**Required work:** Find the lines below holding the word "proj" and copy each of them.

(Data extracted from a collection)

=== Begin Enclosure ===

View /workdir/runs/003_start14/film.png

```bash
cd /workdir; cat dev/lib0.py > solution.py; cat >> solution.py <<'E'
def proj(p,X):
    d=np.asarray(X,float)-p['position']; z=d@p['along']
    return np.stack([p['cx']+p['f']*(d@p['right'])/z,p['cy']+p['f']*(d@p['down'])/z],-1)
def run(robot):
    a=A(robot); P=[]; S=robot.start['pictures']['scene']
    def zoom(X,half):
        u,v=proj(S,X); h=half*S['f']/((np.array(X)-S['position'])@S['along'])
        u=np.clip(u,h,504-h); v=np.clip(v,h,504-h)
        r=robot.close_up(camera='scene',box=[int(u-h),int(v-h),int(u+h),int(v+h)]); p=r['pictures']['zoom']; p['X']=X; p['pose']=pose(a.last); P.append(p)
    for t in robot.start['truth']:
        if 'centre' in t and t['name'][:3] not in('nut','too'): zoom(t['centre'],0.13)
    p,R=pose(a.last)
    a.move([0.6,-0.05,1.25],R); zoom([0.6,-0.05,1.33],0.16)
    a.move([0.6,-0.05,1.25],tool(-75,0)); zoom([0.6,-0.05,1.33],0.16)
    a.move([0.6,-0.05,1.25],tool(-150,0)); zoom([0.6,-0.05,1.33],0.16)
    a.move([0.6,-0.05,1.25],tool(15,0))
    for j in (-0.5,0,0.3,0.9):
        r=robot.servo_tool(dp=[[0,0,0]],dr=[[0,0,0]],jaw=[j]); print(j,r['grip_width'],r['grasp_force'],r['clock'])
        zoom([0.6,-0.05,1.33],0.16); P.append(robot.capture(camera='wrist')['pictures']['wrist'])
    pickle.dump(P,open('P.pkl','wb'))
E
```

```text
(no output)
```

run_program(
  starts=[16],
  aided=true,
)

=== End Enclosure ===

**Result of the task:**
def proj(p,X):
        u,v=proj(S,X); h=half*S['f']/((np.array(X)-S['position'])@S['along'])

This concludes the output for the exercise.